香川県010

小豆島町立星城小学校屋内体育館

  • 1967年竣工
  • 設計/連合設計社市谷建築事務所
  • 施工/清水建設 四国支店
  • 構造形式/鉄骨鉄筋コンクリート造 地上2階
  • 用途/学校建築
  • 所在地/香川県小豆郡小豆島町草壁本町

星城⼩学校は⼩⾖島を⼆分する町のひとつ⼩⾖島町にある町⽴⼩学校。町の中⼼街区である草壁地区には3つの⼩学校があり、星城⼩学校は草壁港近くの⼭麓に位置する。
当⼩学校の建物は傾斜地を利⽤していて、⾼低差のある教室棟が南北に配置され、渡り廊下をはさんで東側に配置された当体育館もその⾼低差をうまく利⽤している。体育館の主要部分(アリーナと舞台)は運動場から⼀層分上がった教室等のレベルにあり、倉庫やトイレは舞台の下、運動場のレベルに設けられている。

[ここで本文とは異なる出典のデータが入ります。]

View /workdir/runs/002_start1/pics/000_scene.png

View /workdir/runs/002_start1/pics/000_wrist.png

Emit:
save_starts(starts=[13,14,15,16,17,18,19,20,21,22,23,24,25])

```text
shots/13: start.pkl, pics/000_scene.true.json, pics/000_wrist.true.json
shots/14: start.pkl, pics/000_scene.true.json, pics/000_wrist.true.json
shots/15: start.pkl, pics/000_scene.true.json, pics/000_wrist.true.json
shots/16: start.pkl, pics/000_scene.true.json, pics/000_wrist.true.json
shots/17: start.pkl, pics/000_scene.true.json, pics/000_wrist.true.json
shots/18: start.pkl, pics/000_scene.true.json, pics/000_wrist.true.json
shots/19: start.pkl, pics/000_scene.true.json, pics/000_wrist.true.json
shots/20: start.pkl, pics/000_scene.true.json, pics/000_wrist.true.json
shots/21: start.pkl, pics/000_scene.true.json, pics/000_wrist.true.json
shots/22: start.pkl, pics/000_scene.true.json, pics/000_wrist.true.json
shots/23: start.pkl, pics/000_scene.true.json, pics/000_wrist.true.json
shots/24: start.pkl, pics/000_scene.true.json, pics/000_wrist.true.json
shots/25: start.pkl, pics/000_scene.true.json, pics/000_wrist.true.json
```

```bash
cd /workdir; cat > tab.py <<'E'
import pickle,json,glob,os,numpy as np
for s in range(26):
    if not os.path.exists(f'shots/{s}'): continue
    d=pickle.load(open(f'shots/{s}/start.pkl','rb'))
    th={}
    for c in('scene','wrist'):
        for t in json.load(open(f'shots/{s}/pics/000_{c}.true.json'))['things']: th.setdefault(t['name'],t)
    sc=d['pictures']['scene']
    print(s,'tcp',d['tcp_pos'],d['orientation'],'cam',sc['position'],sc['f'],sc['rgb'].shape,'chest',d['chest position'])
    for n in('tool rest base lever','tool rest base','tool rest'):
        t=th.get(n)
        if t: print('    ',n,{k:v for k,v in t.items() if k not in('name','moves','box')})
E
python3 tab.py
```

平地が少なく急峻な⼭を背負う地域での⼯夫といえる。
図⾯が学校にも役場にも残っておらず、アリーナにバスケットコート2⾯が取れることから延べ⾯積の概略は1階アリーナ部分の床⾯積約1200㎡、地下⼀階倉庫部分約180㎡程度である。主要構造は鉄⾻造であるが柱はコンクリートで巻かれており外壁は鉄筋コンクリート造、屋根はデッキプレートの上コンクリート打設。全体としては鉄⾻鉄筋コンクリート造である。
屋根形状に特徴があり切妻型の勾配屋根で、お寺の本堂のような反りがつけられている。当時モダニズム建築の先端技術であった吊り屋根構造(代々⽊屋内競技場や⾹川県⽴体育館)を模倣したデザインではないかと思われる。構造的には吊り屋根ではなく棟部分に梁せいの⼤きいトラスを渡しそこから梁せいの⼩さいトラスを反りを付けておろして桁側の柱につなげている。
平成24年(2012年)に耐震補強が⾏われていて、桁⽅向の⽔平⼒の補強のため桁壁にブレース、妻壁に⽔平梁が付加されている。外壁は複層模様吹き付け仕上、屋根はシート防⽔。現在の仕上はいずれも耐震改修⼯事と同時期に施⼯されたと思われる。竣⼯時に外壁がコンクリート打ち放し仕上であったかどうかは確認できていない(落成時の写真でも判別できない)。1960年代の公共建築に打ち放しが多かったことから壁に塗装はされていなかったのではないかと推測される。
特に芸術的にレベルの⾼い建物ではないが当時の時代の影響を受けたユニークな構造と形態であること、⼩学校の活動の施設として、⼜地域住⺠の利⽤施設として親しまれていることが特徴としてあげられる。島の⼈⼝は年々減少しており、3つの⼩学校も今後統合されていくことが予想されるので、これからどのように活⽤していくのかが課題と思われる。